Sam Tracey of Actavo Direct offers sustainability tips and looks at the rewards on offer for those making construction work more eco-friendly

Posted by Julian Owen | July 24, 2019 | Sustainability

The construction sector currently leaves a lot to be desired in terms of emission standards, contributing around 23 percent of global air pollution. A need for bulk materials, plus a demand for electricity, resources and fleets of fuel-guzzling machinery, are mostly to blame for the alarming output. 

However, there are plenty of proactive steps construction companies can take towards making daily processes greener. 

Fuelling change

Research shows building and construction accounts for around 39 percent of energy-related CO2 emissions. In an industry tackling such large-scale projects, even the smallest changes could have a huge positive effect. 

Construction sites are packed with machinery - loaders, excavators, etc - all performing key tasks that simply couldn’t be achieved by manual labour. While these machines can’t be replaced, businesses can certainly make them more efficient.

The focus, where possible, should be on minimising distances and reducing wasted journeys and operation time. When first planning a site, maps should be outlined to work out the most efficient and safest routes around the site, minimising travel distances. 
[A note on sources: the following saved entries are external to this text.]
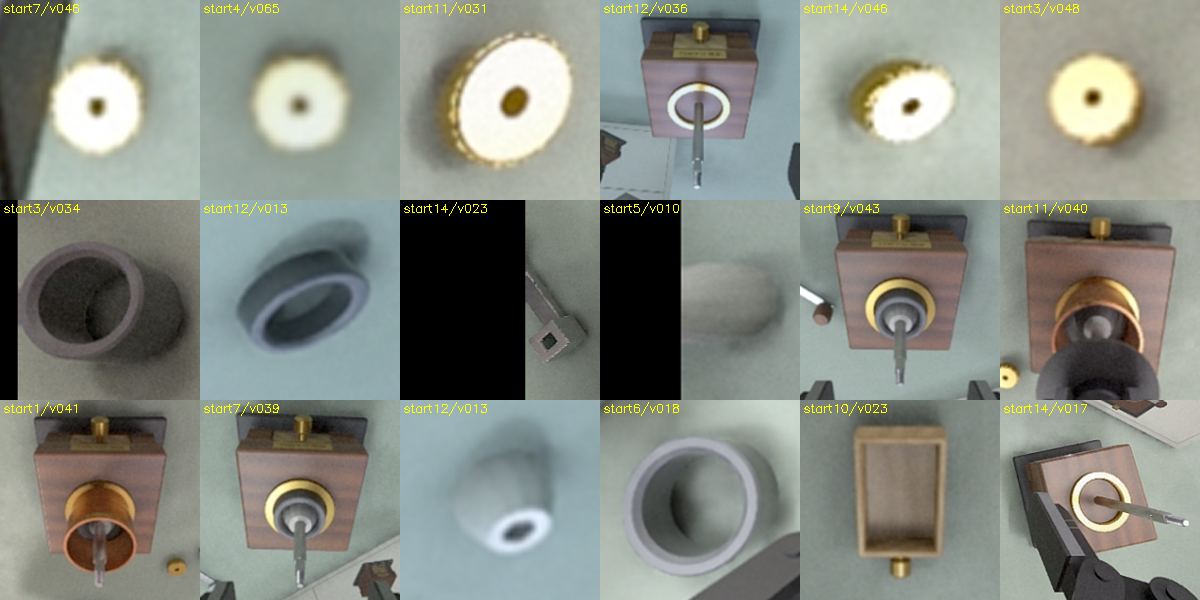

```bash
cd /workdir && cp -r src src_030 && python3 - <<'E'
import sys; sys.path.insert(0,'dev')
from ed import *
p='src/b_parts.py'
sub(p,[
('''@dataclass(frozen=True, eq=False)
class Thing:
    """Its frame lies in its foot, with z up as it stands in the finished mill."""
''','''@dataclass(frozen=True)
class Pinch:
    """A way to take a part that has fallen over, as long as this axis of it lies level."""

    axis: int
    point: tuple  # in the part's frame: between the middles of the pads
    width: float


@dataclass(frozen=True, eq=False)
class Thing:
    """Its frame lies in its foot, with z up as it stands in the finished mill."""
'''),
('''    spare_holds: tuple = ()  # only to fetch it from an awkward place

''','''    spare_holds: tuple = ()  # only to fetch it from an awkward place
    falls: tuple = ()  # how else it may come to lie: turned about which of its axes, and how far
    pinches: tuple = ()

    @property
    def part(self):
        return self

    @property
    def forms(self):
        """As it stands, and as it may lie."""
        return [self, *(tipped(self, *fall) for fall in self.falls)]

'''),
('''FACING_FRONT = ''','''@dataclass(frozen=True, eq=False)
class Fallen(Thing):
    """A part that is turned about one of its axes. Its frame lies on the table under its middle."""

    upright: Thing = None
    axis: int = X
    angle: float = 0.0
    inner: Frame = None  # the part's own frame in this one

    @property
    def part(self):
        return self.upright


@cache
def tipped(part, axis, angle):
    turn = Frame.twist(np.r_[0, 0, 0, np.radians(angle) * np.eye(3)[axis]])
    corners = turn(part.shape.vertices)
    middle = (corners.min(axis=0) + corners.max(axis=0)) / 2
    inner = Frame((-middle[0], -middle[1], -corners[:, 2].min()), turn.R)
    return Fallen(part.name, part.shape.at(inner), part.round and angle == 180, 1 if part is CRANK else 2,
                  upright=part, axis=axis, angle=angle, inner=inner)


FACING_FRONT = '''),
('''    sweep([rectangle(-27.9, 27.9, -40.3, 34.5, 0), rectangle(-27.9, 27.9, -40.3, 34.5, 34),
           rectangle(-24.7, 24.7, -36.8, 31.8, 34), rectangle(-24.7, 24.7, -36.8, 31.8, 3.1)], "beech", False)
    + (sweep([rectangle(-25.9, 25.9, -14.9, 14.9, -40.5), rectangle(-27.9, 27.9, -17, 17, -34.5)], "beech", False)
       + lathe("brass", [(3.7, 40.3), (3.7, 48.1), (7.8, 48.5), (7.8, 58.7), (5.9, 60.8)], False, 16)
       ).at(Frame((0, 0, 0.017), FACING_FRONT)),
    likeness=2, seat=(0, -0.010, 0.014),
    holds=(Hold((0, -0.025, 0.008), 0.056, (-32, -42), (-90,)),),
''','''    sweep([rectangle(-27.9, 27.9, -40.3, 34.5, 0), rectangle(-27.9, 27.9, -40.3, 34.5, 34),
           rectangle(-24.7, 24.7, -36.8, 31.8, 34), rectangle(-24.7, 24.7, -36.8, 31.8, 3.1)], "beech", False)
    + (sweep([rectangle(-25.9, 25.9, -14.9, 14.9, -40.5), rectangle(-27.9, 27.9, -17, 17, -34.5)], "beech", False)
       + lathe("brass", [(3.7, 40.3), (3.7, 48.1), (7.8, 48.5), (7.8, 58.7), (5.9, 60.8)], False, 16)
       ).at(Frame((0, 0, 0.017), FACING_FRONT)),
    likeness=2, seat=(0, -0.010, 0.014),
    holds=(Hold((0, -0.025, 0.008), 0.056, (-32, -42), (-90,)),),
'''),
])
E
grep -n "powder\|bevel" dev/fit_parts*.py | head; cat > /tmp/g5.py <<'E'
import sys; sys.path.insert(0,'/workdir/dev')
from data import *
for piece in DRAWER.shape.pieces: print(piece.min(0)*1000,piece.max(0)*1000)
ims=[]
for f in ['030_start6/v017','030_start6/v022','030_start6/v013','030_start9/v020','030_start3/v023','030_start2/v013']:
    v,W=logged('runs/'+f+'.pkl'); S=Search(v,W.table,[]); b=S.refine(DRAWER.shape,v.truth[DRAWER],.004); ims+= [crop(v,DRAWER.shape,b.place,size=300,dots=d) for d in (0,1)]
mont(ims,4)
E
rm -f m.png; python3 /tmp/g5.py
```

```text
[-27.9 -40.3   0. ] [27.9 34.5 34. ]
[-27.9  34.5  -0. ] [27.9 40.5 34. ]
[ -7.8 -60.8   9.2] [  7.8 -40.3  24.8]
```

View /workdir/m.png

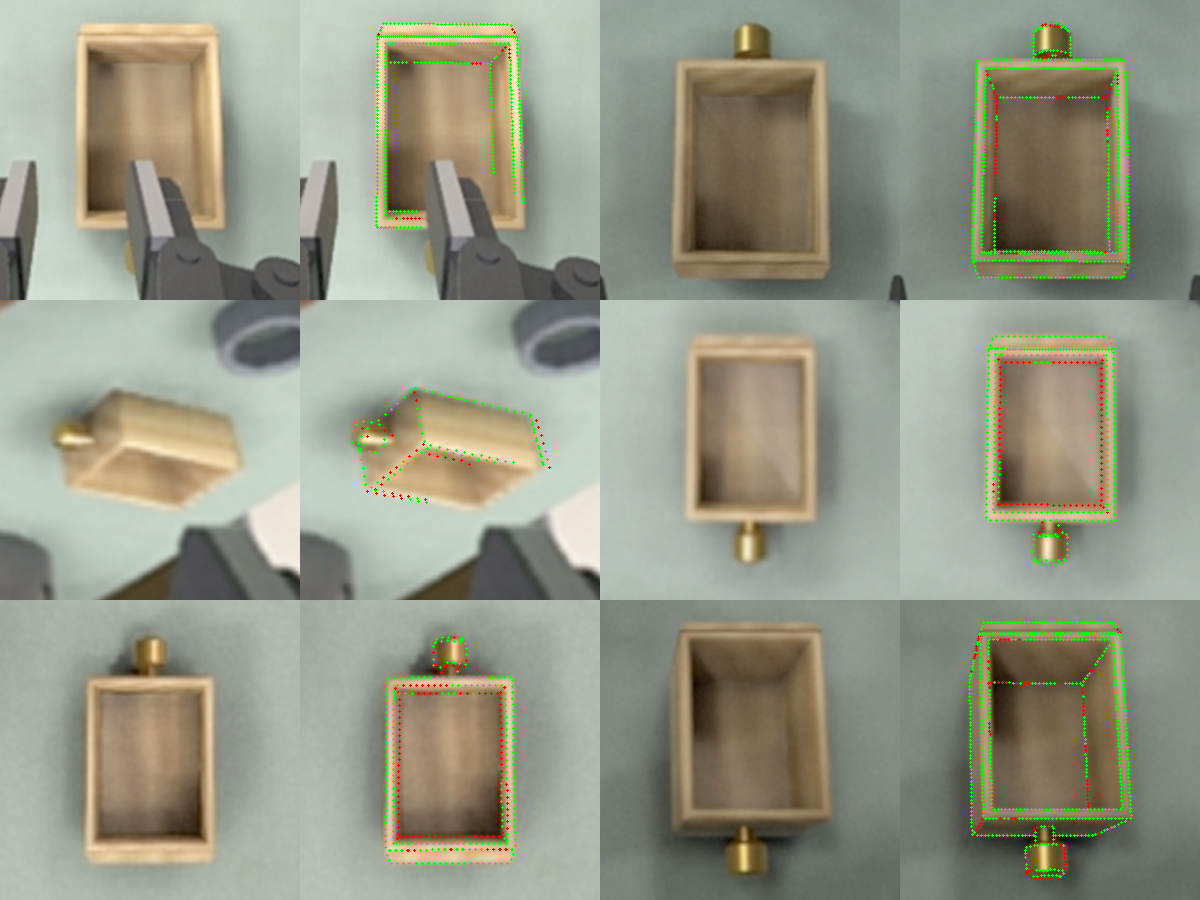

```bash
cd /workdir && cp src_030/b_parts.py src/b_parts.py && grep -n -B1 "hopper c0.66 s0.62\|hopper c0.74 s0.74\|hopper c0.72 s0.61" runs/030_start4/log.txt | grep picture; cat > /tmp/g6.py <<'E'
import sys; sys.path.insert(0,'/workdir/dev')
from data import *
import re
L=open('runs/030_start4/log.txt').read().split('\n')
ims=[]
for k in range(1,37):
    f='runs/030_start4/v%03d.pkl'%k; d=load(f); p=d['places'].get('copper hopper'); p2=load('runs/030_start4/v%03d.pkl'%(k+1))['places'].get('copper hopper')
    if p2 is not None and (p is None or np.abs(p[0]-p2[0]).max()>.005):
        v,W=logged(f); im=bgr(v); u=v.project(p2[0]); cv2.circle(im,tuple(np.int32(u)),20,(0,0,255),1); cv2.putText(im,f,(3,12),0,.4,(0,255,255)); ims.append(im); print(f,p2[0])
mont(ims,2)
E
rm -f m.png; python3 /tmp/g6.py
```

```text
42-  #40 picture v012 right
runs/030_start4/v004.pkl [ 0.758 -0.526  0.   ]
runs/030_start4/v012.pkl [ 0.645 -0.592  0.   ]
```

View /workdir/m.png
Telematics tools are useful for tracking and reporting machinery usage. On construction vehicles, telematics equipment can be used to track hours of use, meaning project managers can assess which are the most efficient and streamline their fleet to limit wastage. 

Another expensive - yet effective - solution is to replace machines with alternative models providing a more efficient output and running on greener fuel. 

It’s not just on-site businesses that can look to reduce vehicle emissions. Using telematics and route-planning, construction businesses can limit excessive journeys made by staff. 

In an industry steeped in tradition and seemingly hesitant to adopt new processes, those that demonstrate a commitment to improving their output and reducing waste will race ahead of the competition

The role of technology 

Construction projects have traditionally relied on pencil and paper sketches for planning, with project managers requiring multiple drafts to cover every angle and detail. 

The introduction of technology such as building information modelling (BIM) has revolutionised construction planning, allowing everyone involved – from builders to finance employees – to access one comprehensive database. BIM tools include a 3D walkable design, plus all project data in one hub. 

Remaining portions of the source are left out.